そしてまた歌は、ロマン主義の時代に言われた民族の覚醒という概念から見れば、古来からの魂の継続性の表象とみなされる。たとえばブルターニュにおいてケルト文化の復興および伝承に携わる人々にとって、民族楽器を用いて、ブルトン(ブレーズ)語で歌を歌うことは、彼らの精神的支柱となる活動であると言っても差し支えないのではないか。
だが文化は決して単層ではありえない。文化はたえず浸食しあい、多層的な表象を作り上げる。かつてアラビア詩を触媒としてトゥルバドゥールが生まれたように、現在でもフランスでは、とくにラップやエレクトロなどの音楽が、国籍を無化する形で生まれ続けている。

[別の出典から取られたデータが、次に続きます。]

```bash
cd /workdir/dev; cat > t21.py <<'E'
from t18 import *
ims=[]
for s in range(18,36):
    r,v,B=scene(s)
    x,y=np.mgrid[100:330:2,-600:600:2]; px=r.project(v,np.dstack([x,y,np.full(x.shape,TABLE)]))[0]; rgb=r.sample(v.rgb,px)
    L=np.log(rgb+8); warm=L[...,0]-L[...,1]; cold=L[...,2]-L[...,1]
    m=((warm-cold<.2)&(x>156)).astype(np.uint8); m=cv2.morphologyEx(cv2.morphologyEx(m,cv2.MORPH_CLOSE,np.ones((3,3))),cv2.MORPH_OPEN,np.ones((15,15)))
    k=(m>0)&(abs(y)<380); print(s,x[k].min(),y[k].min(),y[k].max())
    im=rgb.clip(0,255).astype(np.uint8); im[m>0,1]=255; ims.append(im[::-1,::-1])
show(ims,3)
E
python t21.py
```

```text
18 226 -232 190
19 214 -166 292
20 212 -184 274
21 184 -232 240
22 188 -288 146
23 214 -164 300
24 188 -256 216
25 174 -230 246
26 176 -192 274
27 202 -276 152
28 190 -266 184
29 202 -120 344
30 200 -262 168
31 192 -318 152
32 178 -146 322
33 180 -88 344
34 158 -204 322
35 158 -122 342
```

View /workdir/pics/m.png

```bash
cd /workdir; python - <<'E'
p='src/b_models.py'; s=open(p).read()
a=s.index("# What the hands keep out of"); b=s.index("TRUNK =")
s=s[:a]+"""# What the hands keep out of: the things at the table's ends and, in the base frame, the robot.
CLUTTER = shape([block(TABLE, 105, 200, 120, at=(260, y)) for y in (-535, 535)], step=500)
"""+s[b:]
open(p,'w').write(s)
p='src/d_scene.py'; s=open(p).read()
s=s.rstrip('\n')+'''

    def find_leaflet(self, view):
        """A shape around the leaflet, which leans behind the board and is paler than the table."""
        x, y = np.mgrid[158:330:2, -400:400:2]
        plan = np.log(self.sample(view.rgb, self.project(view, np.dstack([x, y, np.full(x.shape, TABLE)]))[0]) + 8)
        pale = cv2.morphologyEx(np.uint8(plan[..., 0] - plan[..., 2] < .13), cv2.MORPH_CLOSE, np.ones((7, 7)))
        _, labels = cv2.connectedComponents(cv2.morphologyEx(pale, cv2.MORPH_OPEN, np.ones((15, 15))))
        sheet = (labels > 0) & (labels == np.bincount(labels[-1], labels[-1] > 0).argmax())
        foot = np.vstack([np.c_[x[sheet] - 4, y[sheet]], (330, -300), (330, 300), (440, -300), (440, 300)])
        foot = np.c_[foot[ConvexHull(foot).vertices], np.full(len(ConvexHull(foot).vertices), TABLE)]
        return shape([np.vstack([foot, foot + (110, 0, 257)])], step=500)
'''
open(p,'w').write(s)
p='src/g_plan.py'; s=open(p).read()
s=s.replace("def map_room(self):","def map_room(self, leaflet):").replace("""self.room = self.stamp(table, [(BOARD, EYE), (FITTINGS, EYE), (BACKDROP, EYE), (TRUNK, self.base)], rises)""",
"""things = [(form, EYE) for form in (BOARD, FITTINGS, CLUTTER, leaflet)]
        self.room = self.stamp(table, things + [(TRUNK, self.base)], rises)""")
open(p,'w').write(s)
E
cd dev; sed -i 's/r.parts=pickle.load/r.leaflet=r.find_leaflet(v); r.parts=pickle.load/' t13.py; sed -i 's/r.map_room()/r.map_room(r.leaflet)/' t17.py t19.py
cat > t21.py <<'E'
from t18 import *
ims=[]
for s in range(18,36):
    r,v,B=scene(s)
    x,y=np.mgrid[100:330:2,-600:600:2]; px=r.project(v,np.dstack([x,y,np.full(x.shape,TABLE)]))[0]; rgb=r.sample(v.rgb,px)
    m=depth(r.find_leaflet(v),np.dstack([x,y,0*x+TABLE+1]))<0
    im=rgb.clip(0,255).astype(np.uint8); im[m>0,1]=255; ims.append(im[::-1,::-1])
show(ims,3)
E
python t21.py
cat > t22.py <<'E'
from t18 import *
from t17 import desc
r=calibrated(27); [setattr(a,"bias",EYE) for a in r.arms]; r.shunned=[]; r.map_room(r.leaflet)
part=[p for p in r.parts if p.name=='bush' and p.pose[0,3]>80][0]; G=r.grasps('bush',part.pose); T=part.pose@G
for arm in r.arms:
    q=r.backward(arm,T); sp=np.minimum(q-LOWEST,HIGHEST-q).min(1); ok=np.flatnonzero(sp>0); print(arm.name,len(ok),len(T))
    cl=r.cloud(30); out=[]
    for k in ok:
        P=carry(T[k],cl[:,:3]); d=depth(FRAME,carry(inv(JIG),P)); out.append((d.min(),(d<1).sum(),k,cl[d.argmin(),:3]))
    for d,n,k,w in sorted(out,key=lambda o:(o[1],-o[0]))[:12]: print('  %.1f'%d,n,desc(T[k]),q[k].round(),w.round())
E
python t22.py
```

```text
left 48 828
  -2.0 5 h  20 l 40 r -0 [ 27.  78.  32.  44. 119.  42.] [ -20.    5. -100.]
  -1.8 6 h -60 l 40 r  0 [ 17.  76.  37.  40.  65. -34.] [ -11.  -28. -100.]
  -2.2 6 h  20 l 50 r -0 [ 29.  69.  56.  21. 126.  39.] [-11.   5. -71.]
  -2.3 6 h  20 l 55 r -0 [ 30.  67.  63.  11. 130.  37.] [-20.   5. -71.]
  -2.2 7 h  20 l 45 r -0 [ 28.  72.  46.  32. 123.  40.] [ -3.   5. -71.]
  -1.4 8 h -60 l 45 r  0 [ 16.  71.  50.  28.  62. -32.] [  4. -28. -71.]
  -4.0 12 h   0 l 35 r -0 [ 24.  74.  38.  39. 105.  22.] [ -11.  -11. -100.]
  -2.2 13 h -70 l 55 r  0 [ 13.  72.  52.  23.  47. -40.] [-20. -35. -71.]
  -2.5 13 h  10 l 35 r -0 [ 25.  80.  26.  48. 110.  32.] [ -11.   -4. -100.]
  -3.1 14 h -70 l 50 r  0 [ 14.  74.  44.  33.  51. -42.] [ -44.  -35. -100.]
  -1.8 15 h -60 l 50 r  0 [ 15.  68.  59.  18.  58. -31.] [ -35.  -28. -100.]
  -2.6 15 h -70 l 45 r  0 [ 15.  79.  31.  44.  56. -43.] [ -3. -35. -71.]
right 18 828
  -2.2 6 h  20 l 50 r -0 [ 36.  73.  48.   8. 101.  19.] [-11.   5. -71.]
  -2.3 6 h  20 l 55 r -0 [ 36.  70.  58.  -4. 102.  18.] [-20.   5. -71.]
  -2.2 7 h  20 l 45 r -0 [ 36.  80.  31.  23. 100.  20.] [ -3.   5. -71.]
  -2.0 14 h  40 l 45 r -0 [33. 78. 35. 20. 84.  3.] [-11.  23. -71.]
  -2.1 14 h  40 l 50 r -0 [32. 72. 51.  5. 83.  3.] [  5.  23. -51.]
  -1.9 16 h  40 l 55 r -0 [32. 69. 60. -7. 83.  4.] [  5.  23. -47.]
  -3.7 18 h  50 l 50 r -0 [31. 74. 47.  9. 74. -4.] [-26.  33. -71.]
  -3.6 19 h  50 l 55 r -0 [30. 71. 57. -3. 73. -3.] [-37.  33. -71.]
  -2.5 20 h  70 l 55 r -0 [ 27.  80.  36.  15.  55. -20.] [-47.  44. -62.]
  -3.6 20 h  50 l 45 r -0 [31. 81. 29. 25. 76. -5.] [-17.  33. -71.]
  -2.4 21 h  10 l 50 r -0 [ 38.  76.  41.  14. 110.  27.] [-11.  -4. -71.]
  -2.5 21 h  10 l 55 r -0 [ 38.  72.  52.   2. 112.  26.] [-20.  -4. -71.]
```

Maggaというミュージシャンについて調べてみてもほとんど詳しいことはわからない。10年ほどグループで活動した後、ソロに転向したらしい。その顔立ちから北アフリカ系のフランス人であろう。以前FNACでファーストを試聴して購入。その音楽は英米ロックの影響を受けたアコースティックフォークで、その外見が伺わせる民族的な背景はほとんど皆無だった。
しかし今回やはりFNACで見つけたセカンド(だと思う)には、イスラム的な意匠がかなり色濃く施されている。ジャケットしかり。タイトル曲Caravane du désertではサハラ砂漠の遊牧民トゥアレグ族が使うとされる楽器を奏でる女性が歌われる。また1曲目、2曲目はアラビア音楽の旋律がそのまま使われている。そして歌詞の主人公の男は「王妃たちの心を盗む男」として描かれる。
なぜここまで彼の作る音楽に民族性が反映しているのかはわからない。ファーストと同じアコースティックギターを基調としながらも、歌詞はずっと寓話性が高く、その哀愁はアラビア音楽に似た哀愁だ。エキゾティックな情景、女を前にして、夢幻の世界に浸る男、野生の熱、動物の息。音楽も歌詞も素直なまでに、アラビア音楽の表象をそのままなぞるようなアルバムになっている。
ようやく見つけたビデオの本人は、背が高く、細長い顔立ちで、アルバムの印象よりずっと内省的な青年であった。これほどまでに民族性を意図づけながらも、実は彼のピッキングによるギターの音はBen Wattを思いださせる。特にラストの、少しエコーがかかったギターの音色、憂いのあるヴォーカルは、Ben Wattの『ノース・マリン・ドライブ』だ。海辺の波にも似て、ギターの音色がせつなく近づいては、遠ざかってゆく。
音楽には定型がつきまとう。それらの定型の混ぜ合わせの妙がひとつのオリジナリティとなる。しかしこのアルバムではまださまざまな要素が分離している印象を受ける。それでもやはりBen Wattに似て、彼の声、ギターにはきわめてまれな透明感をたたえている。繊細で素直なこの音世界こそ、彼のオリジナリティなのだろう。